The corporation is Reliance Industries of India, headed by the genial and highly astute Mukesh Ambani. Forbes placed him fourteenth richest in the world in its 2007 list. Ambani also has a very simple business model.

"We import $30 to $40 billion worth of oil including the bulk from the Gulf, refine it and export gasoline worth $80 billion to Europe and the United States,"”he told reporters in Dubai this week. His companies can refine 1.3 billion barrels a day, which together with his group's industrial and investing capabilities gives Reliance a strategic role in the region.

"India, China, and the Gulf are the future of business,"” Ambani continued, during his stay in Dubai. “That's why there is a shift among the Gulf's leadership to focus on India and China instead of Europe and the United States.” There are some 4 million Indians working in the Gulf states, sending home some $20 billion each year in remittances. India's own growth rates and its new defense modernization plan, with three new aircraft carriers planned and stealthy ‘"Scorpene"’ submarines on order from France means that the Indian Ocean will live up to its name and become India's lake, along with the approaches to the Gulf itself.

India, whose main security problem in recent years has been terrorist attacks from Pakistan-controlled Kashmir, has long had a rather cool relationship with the Islamic world. It enjoys a close but discreet military relationship with Israel, buying its highly advanced new Phalcon AWACS aircraft from Israel along with radar and laser-aiming systems.

But India is now busily forging relationships with the Arab world. The visit last year of the Saudi monarch to New Delhi was striking, since the king overruled his advisers (who warned of Pakistani displeasure) to announce a ‘strategic partnership’ with India. Saudi capital was given the green light to invest in Indian infrastructure and refineries, and Indian capital was promised similar access to the Gulf.

At the same time, India is negotiating a pipeline deal to bring natural gas from Iran through Pakistan to India, in an arrangement which could be as important strategically for future relations with Pakistan as it will be important in terms of India's soaring energy needs.

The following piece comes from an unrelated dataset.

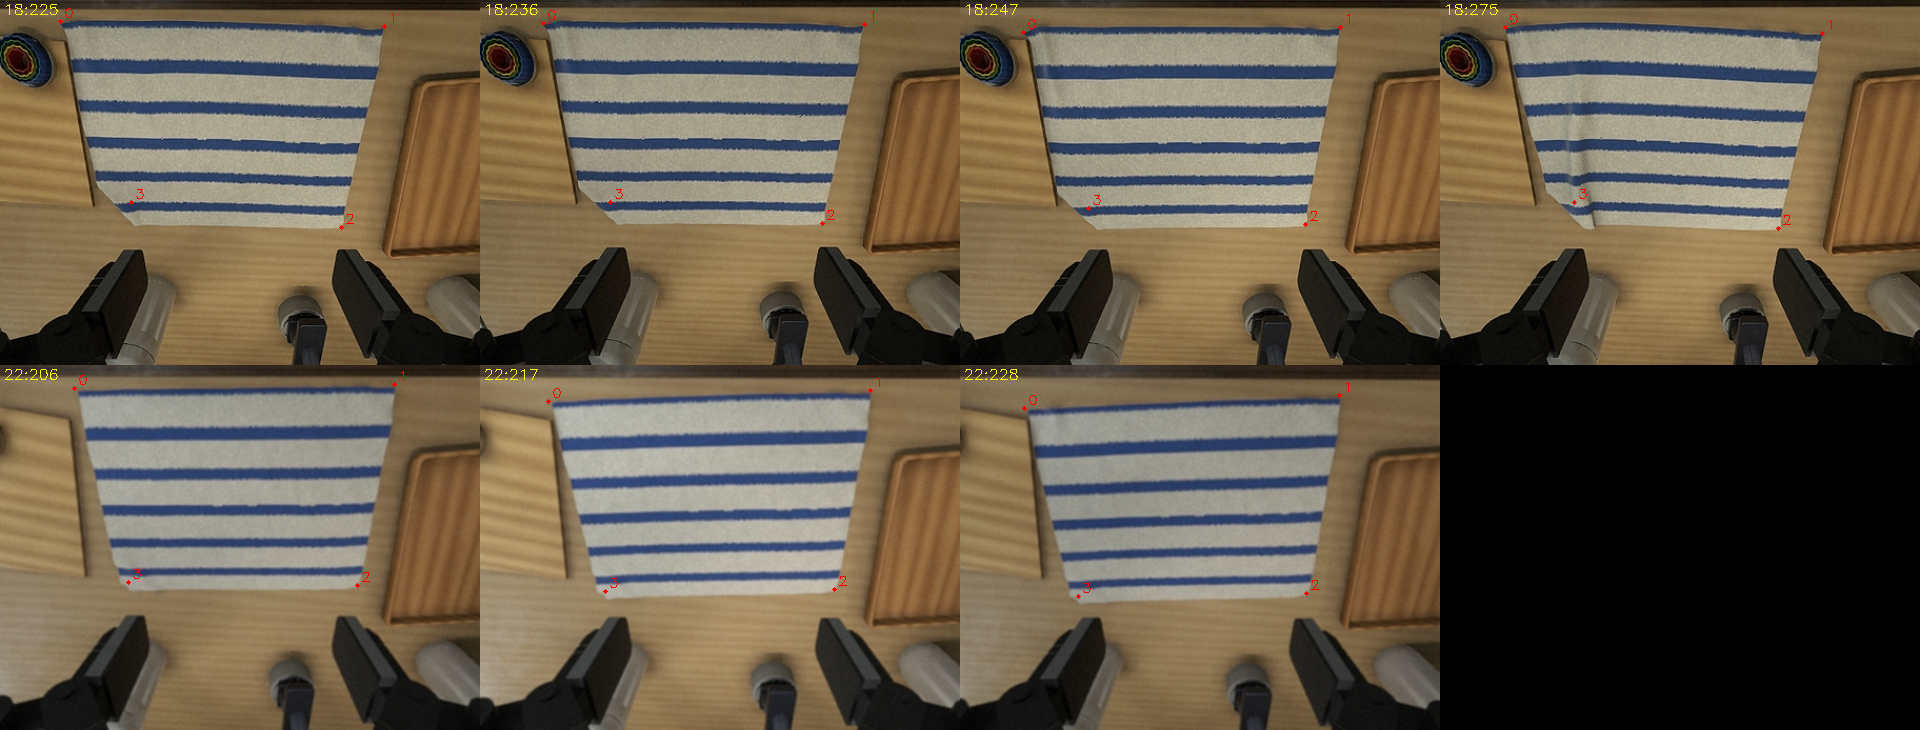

The contours of global economic power are shifting, with India, China, and he Gulf states not only growing at dramatic speed but also investing among and between themselves. After years in which development theory focused on the North-South relationship in which the developing world depended on the rich Europeans and North Americans, this flurry of new South-South relationships points to the revolution that globalization has wrought.